Vorrei perdere la mia identità
mentre cammino per la strada. Dimenticare in un attimo chi sono, la mia storia,
i miei problemi. Mi fermo, guardo semplicemente la facciata di un palazzo, e
cerco di immedesimarmi in qualcuno che neanche conosco mentre lo osservo
rincasare proprio in questo attimo, trasformando forse i miei pensieri in degli
stupidi dettagli di una giornata senza caratteristiche, scorrevole, ordinaria,
priva persino di qualsiasi affanno.
Non sono nessuno, se ci penso; non
ha alcuna importanza ciò che faccio, che io mi arrabbi contro qualcosa che non
riesco assolutamente a digerire, oppure se sia irritato nei confronti di un
destino di cui non conosco neppure la natura e che sembra giorno dopo giorno attirarmi
in una strada senza alcuna via d’uscita. Forse vorrei essere ancora per un po’ quello
che in sostanza sono sempre stato, ciò che quotidianamente in tutti questi anni
sono riuscito con sacrificio a tenere insieme; assemblare così un compendio di
tutti i desideri, di tutte le mie perplessità, di tutto quell’insieme di
piccolissime esperienze che hanno composto la somma dei miei giorni, con tutti
gli sbagli e le rare combinazioni fortunate che pur si sono presentate, naturalmente
senza che io abbia minimamente saputo coglierle, e poi, se fosse possibile, gettarle
via, in un solo unico gesto.
Vorrei che qualcuno tra coloro che
davvero se ne intendono di queste cose venisse qui davanti a me per dirmi senza
alcuna mezza parola dov’è che non ha funzionato il mio progetto, che cosa sia ciò
che è risultato sempre come sospeso ogni volta che ho cercato di dare vita ad
un pensiero che mi girava nella mente; dove non sono riuscito ad imprimere la
giusta enfasi ai miei gesti, ed in quale caso sono rimasto probabilmente troppo
fermo in una posizione debole, aspettando forse che le cose iniziassero quasi
da sole ad acquistare quota, sospinte magari da un alito di vento
improvvisamente generoso.
Mi piacerebbe magari dimenticarmi anche
di tutto, ed iniziare così una fase nuova, qualcosa che non avesse necessità di
un talento particolare, ma che fosse frutto soltanto di un’idea diversa della
realtà, come una voce nuova, un’interpretazione differente di questa normalità
di cui ho sempre sofferto. Rido di questo pensiero mentre continuo a camminare:
tutto si regge sulla capacità di stare esattamente nel posto che ognuno di noi può
mostrare come proprio, anche se alla fine lo stesso tizio che si mostra sa di
non avere una collocazione vera e propria. Cammino restando dentro alle mie
vesti, ma forse potrei essere chiunque mentre percorro queste strade.
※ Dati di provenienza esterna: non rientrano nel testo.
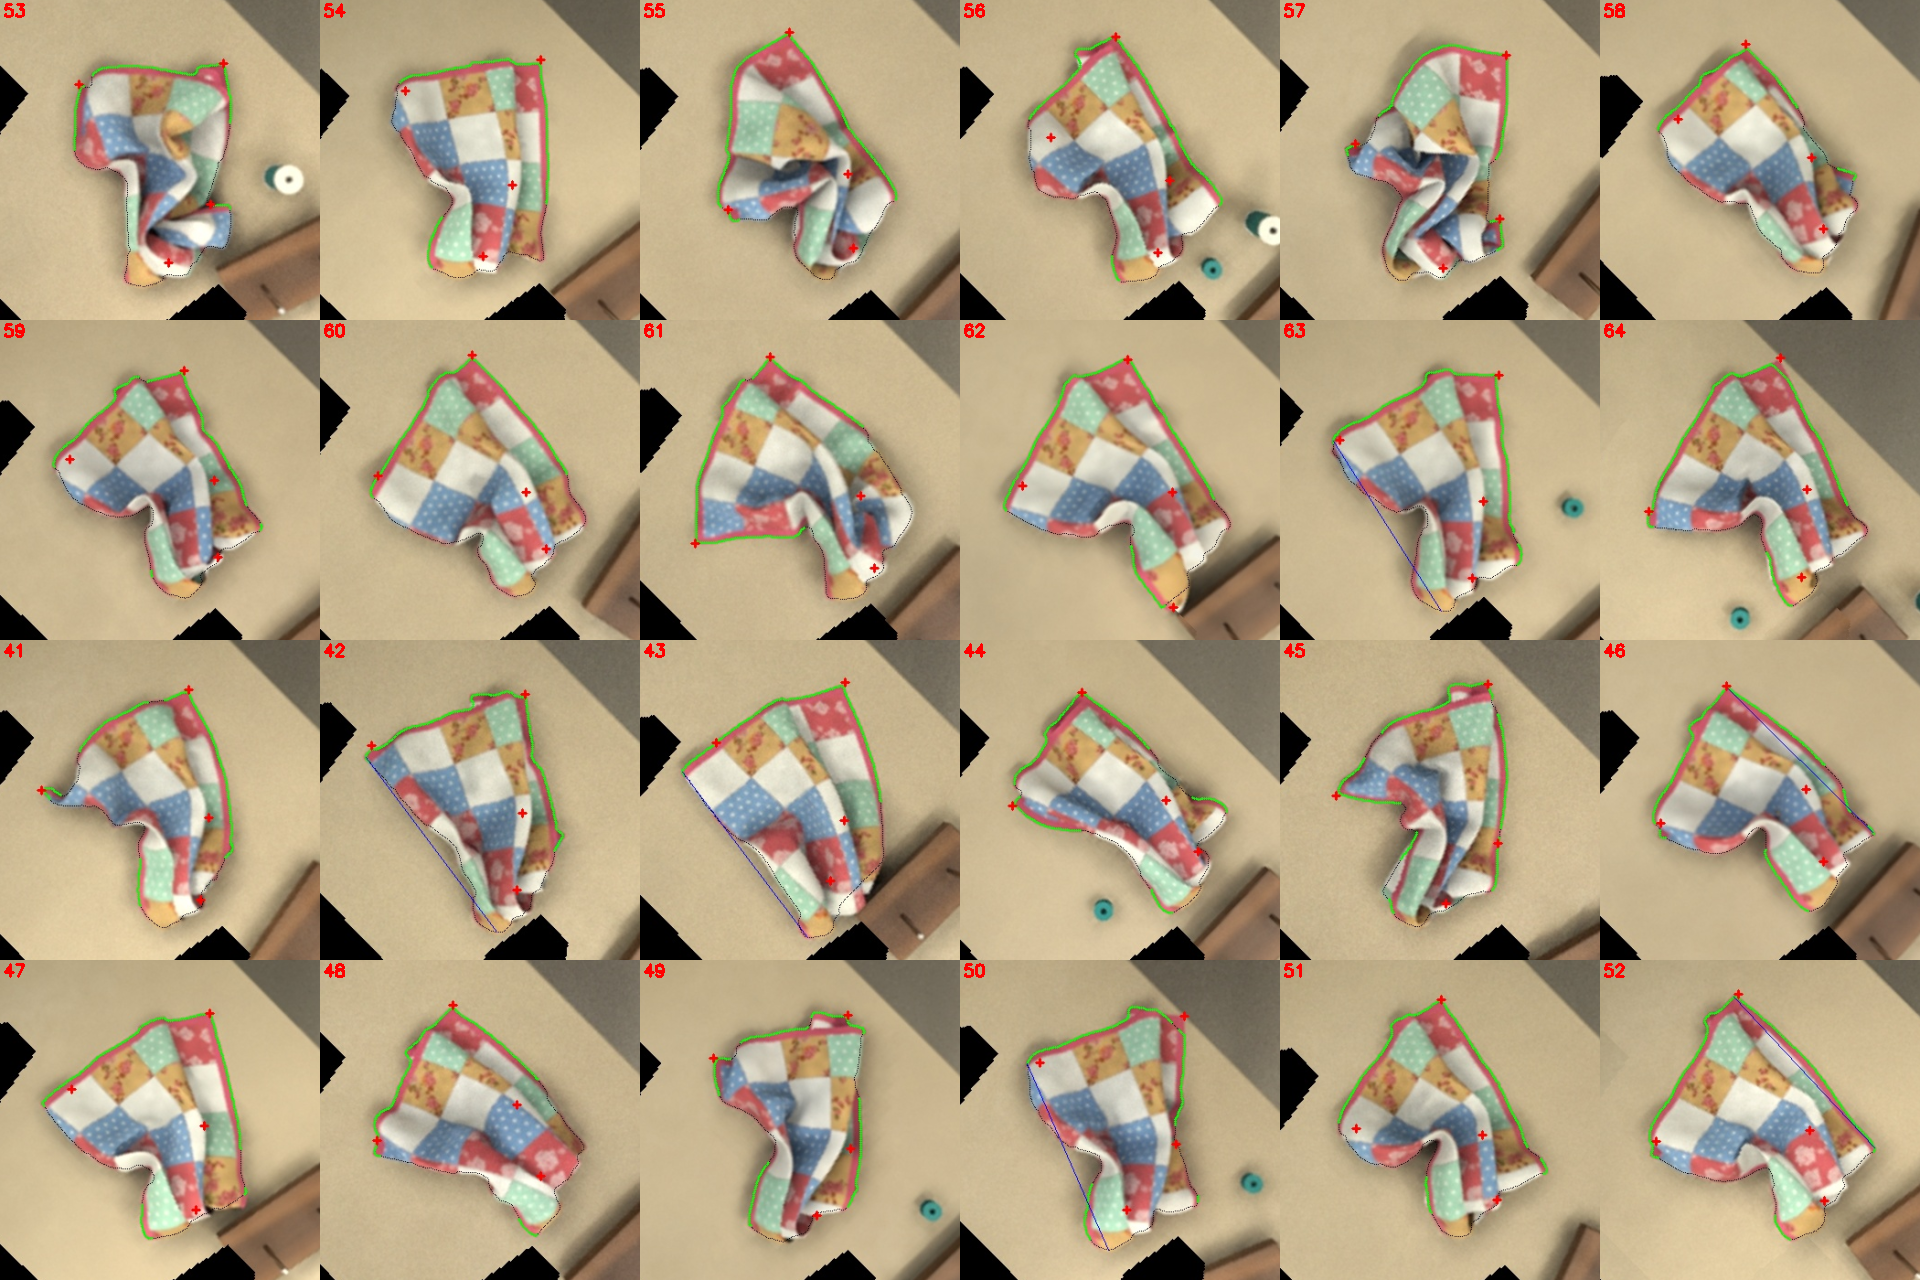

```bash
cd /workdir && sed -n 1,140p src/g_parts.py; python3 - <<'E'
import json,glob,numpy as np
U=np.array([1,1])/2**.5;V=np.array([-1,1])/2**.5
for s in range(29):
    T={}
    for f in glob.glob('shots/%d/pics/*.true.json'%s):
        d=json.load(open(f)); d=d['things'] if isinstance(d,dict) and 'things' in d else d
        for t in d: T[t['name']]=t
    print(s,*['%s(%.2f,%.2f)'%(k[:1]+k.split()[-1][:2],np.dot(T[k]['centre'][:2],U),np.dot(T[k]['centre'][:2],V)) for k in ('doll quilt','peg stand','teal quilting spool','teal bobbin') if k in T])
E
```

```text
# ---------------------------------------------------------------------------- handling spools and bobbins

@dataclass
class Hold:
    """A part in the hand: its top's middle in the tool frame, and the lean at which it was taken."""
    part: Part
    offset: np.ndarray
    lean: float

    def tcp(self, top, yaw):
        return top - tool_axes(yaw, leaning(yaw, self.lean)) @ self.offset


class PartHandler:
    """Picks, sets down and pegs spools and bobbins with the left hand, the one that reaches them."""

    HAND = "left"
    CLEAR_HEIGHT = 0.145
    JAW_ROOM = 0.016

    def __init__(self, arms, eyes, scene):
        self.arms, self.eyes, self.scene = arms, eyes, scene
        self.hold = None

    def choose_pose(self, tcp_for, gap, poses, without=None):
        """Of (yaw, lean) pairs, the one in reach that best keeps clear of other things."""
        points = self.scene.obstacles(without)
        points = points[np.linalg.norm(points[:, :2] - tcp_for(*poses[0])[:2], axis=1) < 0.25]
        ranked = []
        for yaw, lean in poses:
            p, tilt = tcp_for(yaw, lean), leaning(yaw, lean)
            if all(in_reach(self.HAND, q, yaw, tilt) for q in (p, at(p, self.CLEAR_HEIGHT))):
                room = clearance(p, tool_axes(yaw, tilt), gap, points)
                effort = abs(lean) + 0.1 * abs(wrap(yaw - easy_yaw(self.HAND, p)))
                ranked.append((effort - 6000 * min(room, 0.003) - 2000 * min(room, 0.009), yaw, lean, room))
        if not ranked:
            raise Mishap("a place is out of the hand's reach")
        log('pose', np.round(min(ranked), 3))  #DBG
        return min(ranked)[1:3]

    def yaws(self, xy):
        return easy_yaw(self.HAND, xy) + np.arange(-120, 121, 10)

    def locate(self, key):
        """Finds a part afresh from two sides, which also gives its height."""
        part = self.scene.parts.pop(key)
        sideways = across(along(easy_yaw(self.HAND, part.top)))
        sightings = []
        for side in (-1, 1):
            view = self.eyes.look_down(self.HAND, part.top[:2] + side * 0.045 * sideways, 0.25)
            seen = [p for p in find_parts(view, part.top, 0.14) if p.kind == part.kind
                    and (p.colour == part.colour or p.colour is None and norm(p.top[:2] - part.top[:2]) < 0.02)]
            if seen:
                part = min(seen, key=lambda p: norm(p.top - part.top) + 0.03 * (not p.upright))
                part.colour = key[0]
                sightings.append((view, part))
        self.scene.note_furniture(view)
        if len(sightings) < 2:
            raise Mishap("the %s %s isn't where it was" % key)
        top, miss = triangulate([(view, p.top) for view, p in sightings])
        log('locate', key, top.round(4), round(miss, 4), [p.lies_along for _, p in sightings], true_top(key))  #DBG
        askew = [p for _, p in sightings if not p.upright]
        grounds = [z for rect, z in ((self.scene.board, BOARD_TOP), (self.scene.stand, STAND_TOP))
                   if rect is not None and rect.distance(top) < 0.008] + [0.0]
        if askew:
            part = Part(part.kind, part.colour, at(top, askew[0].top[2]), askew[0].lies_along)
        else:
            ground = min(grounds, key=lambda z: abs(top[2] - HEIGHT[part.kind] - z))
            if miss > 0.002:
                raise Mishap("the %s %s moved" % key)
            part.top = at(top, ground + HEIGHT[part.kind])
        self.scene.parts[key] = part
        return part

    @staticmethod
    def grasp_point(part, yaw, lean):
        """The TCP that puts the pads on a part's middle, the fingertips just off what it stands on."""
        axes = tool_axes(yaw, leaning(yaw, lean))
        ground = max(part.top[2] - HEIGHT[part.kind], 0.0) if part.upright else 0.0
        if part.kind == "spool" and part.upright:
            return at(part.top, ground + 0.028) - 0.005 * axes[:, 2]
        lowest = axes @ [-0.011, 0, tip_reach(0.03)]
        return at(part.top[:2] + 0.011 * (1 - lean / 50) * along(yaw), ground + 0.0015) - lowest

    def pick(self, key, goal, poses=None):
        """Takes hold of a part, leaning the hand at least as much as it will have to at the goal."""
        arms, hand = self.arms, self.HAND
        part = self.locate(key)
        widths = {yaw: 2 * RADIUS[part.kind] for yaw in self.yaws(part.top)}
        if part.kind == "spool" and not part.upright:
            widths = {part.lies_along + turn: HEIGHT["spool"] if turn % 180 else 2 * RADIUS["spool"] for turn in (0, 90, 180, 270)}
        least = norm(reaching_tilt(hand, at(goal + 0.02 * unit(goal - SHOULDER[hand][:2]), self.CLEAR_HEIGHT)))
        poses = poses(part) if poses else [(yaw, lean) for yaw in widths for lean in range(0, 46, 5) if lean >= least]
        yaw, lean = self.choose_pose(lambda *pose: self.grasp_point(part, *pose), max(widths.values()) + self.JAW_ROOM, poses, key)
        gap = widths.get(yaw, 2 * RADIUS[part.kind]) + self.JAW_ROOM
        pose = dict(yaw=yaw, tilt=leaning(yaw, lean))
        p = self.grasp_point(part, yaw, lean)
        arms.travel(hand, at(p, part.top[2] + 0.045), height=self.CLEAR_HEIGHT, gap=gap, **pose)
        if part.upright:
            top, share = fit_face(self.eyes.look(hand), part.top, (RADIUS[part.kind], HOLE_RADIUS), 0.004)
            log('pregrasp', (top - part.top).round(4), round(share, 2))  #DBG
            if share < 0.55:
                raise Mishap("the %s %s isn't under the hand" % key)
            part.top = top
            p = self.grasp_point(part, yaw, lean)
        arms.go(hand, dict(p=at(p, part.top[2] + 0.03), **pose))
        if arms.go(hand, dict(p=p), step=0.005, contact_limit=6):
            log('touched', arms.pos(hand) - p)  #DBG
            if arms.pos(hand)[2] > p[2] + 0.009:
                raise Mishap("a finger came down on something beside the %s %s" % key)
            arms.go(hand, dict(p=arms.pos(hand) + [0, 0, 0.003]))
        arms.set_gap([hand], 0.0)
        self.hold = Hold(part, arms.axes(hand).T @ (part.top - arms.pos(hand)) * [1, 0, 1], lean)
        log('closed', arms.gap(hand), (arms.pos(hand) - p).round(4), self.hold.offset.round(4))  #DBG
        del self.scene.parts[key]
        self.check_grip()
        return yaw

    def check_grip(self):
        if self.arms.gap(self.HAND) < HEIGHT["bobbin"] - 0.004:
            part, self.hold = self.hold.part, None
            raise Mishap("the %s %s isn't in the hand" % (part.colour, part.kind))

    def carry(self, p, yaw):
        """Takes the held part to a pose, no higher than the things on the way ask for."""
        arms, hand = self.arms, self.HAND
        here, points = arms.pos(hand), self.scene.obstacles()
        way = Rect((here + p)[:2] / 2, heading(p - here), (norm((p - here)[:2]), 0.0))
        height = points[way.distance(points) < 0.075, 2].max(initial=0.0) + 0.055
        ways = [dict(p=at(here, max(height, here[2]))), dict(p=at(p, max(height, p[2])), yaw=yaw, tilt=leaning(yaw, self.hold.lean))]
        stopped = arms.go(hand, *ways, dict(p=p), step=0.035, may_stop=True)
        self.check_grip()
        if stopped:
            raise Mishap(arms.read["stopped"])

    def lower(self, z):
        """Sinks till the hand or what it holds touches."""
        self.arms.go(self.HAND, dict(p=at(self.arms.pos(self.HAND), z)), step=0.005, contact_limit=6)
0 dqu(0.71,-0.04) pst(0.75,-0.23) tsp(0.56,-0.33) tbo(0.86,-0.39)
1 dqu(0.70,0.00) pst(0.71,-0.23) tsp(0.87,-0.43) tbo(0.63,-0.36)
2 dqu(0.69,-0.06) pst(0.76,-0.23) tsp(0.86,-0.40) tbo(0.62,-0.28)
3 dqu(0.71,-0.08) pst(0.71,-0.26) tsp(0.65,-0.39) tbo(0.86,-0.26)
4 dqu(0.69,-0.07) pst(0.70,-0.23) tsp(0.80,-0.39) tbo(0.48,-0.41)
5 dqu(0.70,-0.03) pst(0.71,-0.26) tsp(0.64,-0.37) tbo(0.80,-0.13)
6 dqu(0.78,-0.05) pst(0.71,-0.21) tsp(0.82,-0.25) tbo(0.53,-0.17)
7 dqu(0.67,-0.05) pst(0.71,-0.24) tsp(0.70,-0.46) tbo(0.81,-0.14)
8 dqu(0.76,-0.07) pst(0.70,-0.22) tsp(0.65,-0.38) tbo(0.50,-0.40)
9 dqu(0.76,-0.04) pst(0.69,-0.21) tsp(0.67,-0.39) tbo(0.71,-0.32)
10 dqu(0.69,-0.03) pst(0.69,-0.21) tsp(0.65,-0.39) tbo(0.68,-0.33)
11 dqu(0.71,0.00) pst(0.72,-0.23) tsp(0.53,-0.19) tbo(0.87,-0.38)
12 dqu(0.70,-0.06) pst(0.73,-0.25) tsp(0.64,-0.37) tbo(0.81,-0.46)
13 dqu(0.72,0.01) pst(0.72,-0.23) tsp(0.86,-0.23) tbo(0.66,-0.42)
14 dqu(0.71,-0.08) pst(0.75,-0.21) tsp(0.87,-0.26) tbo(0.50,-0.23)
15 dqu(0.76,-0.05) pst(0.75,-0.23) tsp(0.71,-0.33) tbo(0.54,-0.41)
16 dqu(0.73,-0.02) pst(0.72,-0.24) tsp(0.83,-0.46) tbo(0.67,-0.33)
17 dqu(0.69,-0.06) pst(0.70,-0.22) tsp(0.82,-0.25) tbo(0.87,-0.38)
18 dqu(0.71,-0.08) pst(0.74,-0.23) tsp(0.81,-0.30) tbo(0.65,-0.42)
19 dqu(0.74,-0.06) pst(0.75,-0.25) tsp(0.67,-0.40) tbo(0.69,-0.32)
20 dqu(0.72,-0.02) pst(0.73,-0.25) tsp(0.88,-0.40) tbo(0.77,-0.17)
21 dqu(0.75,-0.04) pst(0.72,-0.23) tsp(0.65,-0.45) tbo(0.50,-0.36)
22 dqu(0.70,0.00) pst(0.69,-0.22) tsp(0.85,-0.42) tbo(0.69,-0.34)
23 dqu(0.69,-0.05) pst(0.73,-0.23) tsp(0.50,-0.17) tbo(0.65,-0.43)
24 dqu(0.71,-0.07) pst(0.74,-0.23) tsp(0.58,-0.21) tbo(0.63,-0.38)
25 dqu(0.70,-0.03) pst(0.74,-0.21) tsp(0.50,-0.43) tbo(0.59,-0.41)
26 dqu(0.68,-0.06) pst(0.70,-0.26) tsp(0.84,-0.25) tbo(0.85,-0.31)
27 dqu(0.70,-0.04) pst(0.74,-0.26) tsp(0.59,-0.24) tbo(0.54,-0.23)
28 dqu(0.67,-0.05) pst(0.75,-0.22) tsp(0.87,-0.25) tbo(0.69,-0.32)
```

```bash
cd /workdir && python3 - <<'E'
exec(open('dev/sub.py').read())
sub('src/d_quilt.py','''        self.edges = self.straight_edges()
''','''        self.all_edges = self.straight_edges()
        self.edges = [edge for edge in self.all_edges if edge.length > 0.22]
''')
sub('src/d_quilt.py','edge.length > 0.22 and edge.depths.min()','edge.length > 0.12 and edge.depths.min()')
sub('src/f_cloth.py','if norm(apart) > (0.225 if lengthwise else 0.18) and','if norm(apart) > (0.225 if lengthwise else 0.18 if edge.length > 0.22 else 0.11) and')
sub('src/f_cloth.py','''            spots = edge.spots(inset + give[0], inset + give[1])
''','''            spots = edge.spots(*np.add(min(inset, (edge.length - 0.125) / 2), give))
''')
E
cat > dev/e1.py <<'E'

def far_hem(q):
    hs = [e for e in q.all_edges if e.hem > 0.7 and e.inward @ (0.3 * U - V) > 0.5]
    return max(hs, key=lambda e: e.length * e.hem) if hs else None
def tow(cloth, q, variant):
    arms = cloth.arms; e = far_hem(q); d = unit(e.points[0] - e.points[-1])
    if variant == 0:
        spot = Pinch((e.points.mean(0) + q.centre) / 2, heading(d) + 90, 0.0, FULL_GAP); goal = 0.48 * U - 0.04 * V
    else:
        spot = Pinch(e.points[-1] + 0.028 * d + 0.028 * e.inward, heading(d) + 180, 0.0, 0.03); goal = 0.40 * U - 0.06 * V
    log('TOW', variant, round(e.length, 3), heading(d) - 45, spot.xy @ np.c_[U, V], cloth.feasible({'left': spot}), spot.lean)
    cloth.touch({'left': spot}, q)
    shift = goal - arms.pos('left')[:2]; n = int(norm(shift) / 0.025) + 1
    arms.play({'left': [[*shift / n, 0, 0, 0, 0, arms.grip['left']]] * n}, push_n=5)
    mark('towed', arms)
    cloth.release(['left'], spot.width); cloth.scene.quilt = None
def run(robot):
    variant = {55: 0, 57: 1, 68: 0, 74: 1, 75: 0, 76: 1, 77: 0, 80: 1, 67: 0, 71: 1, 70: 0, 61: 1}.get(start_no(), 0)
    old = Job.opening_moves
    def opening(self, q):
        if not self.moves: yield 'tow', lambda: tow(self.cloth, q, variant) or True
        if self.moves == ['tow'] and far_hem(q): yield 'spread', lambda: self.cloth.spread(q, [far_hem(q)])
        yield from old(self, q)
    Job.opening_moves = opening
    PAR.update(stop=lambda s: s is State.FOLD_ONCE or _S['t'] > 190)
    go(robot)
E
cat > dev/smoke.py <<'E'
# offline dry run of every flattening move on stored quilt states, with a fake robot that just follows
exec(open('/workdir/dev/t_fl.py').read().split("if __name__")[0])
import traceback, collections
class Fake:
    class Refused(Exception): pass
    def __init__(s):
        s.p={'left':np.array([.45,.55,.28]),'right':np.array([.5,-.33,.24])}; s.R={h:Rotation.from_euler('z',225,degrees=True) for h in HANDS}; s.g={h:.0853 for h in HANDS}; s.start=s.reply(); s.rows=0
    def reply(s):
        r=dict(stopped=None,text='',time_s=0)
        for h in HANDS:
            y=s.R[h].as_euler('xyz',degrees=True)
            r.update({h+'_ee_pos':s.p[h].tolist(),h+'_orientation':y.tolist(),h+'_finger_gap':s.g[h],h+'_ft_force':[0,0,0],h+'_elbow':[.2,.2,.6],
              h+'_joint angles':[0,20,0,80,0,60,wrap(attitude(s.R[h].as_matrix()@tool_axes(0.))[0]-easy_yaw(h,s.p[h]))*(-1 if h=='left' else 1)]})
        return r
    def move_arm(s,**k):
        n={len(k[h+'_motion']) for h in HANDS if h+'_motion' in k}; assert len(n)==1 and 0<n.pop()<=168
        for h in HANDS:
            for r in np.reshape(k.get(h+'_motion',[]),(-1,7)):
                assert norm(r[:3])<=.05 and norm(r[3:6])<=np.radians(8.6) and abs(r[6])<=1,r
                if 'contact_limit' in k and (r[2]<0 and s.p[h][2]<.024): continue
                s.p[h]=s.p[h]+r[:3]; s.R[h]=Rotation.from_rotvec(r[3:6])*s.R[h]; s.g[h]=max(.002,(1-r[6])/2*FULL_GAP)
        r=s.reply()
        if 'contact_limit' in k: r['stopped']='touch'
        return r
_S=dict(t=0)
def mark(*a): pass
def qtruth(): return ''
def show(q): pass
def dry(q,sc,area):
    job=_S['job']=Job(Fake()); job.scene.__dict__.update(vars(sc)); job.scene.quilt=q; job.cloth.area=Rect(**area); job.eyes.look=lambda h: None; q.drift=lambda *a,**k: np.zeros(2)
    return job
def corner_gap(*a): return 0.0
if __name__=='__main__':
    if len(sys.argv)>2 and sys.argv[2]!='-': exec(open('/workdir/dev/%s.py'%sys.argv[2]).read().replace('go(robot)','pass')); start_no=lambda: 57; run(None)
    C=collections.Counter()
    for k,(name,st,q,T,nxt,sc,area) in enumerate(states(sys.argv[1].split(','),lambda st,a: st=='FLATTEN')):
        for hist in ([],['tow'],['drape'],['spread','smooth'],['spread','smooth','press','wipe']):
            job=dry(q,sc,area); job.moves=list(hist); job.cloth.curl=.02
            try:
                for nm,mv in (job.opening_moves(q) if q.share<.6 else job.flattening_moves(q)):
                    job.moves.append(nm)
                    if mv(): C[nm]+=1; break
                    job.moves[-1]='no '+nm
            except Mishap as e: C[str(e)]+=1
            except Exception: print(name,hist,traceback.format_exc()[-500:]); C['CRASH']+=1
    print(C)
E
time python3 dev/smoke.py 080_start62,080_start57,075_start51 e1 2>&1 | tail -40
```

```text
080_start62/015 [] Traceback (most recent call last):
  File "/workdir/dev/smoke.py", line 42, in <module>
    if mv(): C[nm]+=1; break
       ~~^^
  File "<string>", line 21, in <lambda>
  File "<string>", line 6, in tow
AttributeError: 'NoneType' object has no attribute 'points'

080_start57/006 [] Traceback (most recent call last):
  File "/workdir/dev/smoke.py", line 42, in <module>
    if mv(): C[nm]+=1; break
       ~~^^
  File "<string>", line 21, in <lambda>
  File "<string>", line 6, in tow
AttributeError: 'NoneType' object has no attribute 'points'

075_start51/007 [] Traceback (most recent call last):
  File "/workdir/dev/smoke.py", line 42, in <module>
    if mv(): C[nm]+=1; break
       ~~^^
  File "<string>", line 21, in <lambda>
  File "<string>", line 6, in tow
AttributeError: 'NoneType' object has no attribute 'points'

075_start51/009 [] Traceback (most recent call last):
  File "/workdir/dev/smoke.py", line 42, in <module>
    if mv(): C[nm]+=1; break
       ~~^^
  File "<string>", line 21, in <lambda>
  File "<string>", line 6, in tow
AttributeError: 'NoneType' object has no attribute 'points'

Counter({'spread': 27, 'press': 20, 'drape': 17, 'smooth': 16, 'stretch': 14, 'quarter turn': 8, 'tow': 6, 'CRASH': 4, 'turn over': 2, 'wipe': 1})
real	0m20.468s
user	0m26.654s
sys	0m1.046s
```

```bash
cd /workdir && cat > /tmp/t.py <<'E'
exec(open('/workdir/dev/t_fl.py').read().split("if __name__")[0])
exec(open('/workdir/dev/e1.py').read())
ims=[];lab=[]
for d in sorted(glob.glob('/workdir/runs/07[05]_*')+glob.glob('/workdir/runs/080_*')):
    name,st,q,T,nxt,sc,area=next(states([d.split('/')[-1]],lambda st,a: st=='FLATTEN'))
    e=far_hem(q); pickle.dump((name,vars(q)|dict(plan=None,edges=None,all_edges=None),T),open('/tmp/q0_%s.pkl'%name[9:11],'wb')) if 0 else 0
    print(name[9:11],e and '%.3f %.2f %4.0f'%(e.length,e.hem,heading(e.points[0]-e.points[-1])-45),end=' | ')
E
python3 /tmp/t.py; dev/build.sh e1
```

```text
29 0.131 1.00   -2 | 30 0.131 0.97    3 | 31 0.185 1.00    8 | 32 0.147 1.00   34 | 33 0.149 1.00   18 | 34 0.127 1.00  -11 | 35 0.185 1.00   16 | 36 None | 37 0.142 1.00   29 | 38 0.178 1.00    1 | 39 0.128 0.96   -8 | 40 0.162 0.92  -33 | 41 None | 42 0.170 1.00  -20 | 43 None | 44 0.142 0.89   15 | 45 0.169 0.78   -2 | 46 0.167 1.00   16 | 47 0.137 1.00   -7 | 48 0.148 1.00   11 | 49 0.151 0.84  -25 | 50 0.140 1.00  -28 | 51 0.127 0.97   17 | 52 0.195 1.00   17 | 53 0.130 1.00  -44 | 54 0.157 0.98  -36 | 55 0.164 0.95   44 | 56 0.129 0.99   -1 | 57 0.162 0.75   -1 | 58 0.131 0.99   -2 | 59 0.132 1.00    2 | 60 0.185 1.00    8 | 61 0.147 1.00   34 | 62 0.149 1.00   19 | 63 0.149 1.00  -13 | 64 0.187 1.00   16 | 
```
Non so bene neanche più che cosa
fare. Andarmene via, allontanarmi rapidamente da tutto quanto ciò che mi
circonda. Oppure mettermi in un angolo come un animale che riesce a fiutare
sempre di più l’approssimarsi del proprio destino, e quindi sfuggire la realtà
ma contemporaneamente sentirsene anche succube. O anche cercare indifferenza, e
proseguire come sempre, dritto sulle proprie gambe, come un personaggio senza
sentimenti, coerente e ligio alla sua sorte. Non lo so, vorrei dare un segnale
a quanti sono in grado di coglierne il valore. Anche se sto chiudendo una per
volta le mie porte, senza lasciarmi alle spalle alcuna via di fuga.